The seizure of two Greek tankers by Iran’s Revolutionary Guard and their forced sailing to Bandar Abbas last weekend is just the latest twist in a year when geopolitics became as dangerous as bad weather to shipowners.
The government authorities in Tehran insisted the boarding via helicopters of the 150,000-dwt Prudent Warrior (built 2017) and 157,400-dwt Delta Poseidon was part of a routine port state control inspection.
Take that with a pinch of salt. The capture was almost definitely a political act in retaliation for a Greek court decision to allow Iranian crude on the Iranian-flagged, 115,400-dwt aframax tanker Lana (built 2013) to be transferred to the US.
‘Phantom fleet’
Washington is still applying strict sanctions against Tehran over the export of oil due to the failed agreement between the two countries over Iran’s desire to expand its nuclear programme.
These political fissures have already caused deep concern in the wider shipping industry as a sizeable “phantom fleet” of tankers has developed specialising in sanction-busting with Iran and Venezuela.
This work is carried out generally with as many as 100 VLCCs and suezmaxes over 20 years old, which critics claim carry a significant environmental risk.
It also means ships that should or would have been scrapped in normal circumstances are being used to trade, causing difficulties for blue-chip owners in an over-tonnaged tanker market.

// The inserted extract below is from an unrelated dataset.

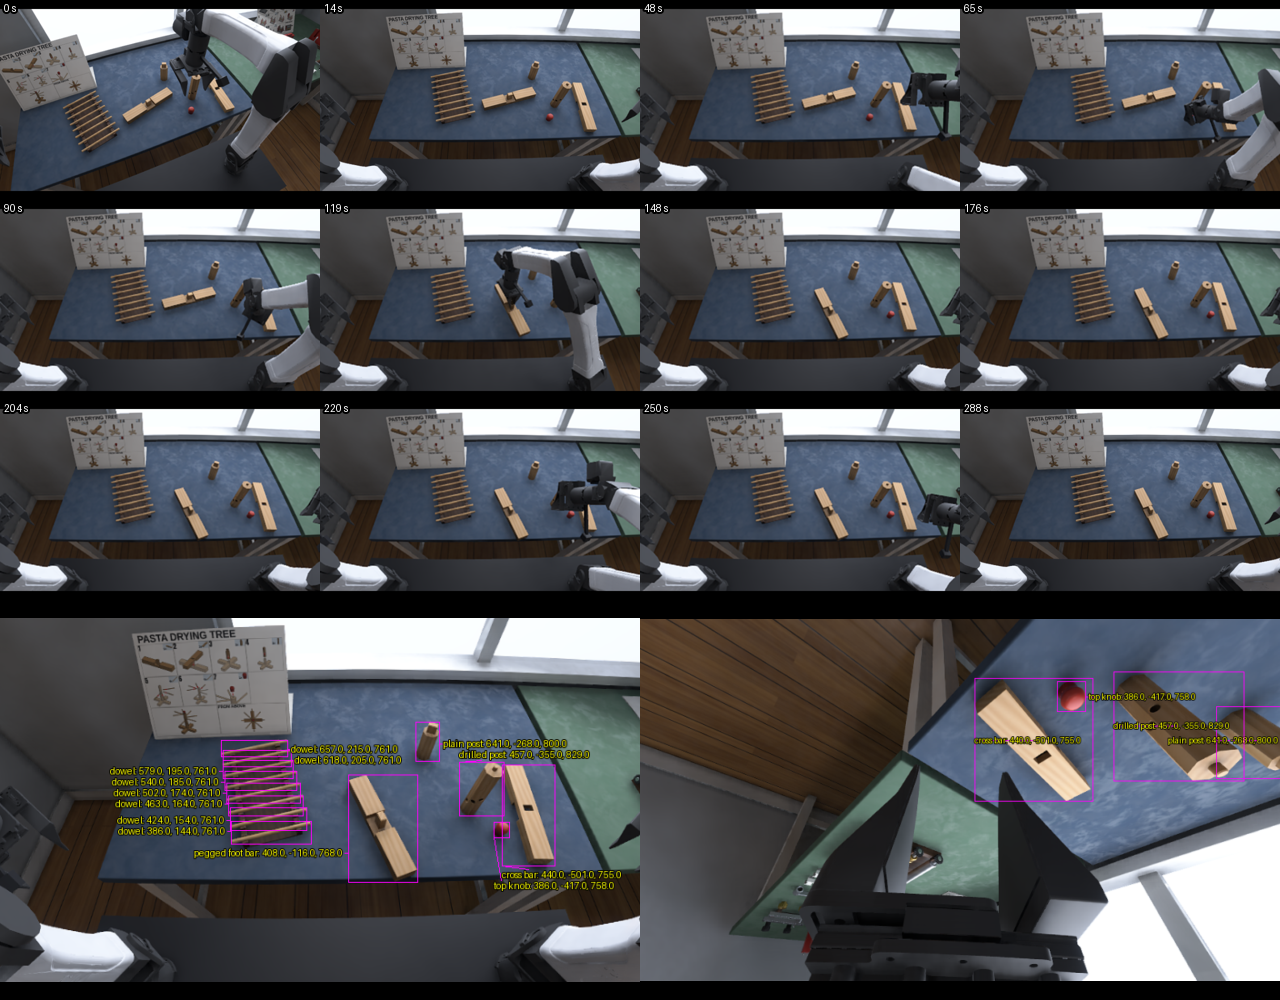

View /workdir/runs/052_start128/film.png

The existence of this phantom fleet operating beyond the law and decried by legitimate owners such as Frontline points up the unwillingness of the US and wider global maritime authorities to police their sanctions rigorously.
But let’s be honest, the opaque financial, ownership, and flag structures that proliferate widely in the maritime world, make it much easier to operate and hide phantom ships.
The opaque financial, ownership, and flag structures that proliferate widely in the maritime world, make it much easier to operate and hide phantom ships
The ease with which vessels can switch names and registers aids and abets bad actors who are often in the business of switching off call signs too.
And it’s not just the oil world that is being affected. Norwegian shipowner Avance Gas complained last week that an unmonitored “rogue” fleet of as many as 30 mainly elderly VLGCs were involved in sanctioned Iranian gas exports.
Governments of many stripes play a role in this messy situation. Fortunately, we now know US President Joe Biden is considering easing sanctions on Venezuela so that more crude can move to Europe as it tries to wean itself off Russian crude in a bid to punish Moscow for the invasion of Ukraine.
So, given the apparent flexibility of US sanction policies, you have to think the best way of allowing Europe to reduce its dependency on Siberian oil and gas would be to tie up a new nuclear deal with Iran that would allow legal exports from that country, reducing global energy prices and inflation as well as helping to regularise shipping.
In the meantime, the complexity continues as Russian exports — hit by sanctions, Western protests plus soaring insurance costs — use different ways to get their goods to market.
A US ban on imports came into effect in April and the European Union has followed this week with a partial ban. Meanwhile, the UK has said it will halt oil imports from Russia by the end of this year. Already Moscow is moving its oil and gas away from the West towards India, Singapore and China.
There has been an enormous surge of ship-to-ship (STS) transfers of Russian oil and products off the coast of Greece — up 60% in April on the four weeks before that.
Steering clear
Traders say the fuel oil is being stored and blended off Kalamata in tankers before being placed in other vessels for wider export. Many Western owners are steering clear of the Black Sea for fear of getting embroiled in sanctions and incurring the higher cost of insurance.
Frontline chief executive Lars Barstad told a conference last week that his company was abiding by sanctions but admitted it was “difficult to answer” whether Russian oil products moved to Asia via Greek STS transfers should be considered off limits or not indicating it was up to individual owners to make their mind up.
But owners don’t need to break sanctions to run into trouble as the tankers being seized by Iran show. After Covid, geopolitics has become the new maritime minefield.